Oh how I wish this was not the case . I spent years numbing my emotions. Not consciously but it was often what I was doing.

Numbing my stress with a few glasses of wine at night. Numbing my loneliness and unworthiness by working to hard. Numbing my fear and anger with sugar or as Brene so wonderfully says ‘with banana nut muffins’. And there are many other ways it can be done too – shopping, over-excercising as a form of running from myself, social media, people pleasing, care-taking others, control, perfectionism, caffeine, TV as a way of avoiding reality. The list goes on

And at some point, many years ago now, I learnt the hard lesson that this quote points to. I found myself feeling pretty depressed, flat, busy and unhappy with life. Depression can often be repressed anger and, my busyness was trying to cover up my anxiety. But in trying to numb these emotions, not sit with them, allow them, accept them, work with them, I also found myself unable to feel real joy, connection, love, gratitude, peace.

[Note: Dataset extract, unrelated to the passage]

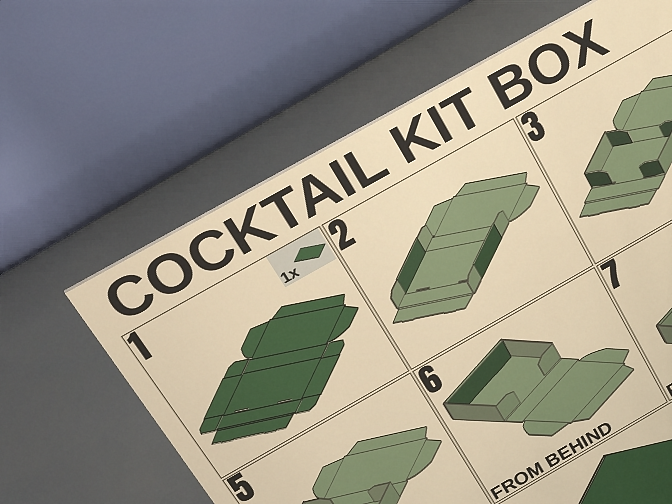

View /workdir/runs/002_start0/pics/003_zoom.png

As I have gone on my compassionate self-awareness journey and come face to face with my past and present, with my fears, anger and pain, with who I am and with who I am not, in fact the deeper I have gone, the more deep hurt I have acknowledge within myself, the more joy, love, connection, self-respect, inner freedom and self compassion I have also learnt to hold.

It may not be an easy journey, feeling painful emotions, but it is a journey that has brought me more fully into relationship with myself and with life. It is a journey full of richness, authenticity and meaning. A journey of learning to feel everything there is to feel as part of being human, as part of being alive. A journey which today I feel very grateful for (even when it hurts!).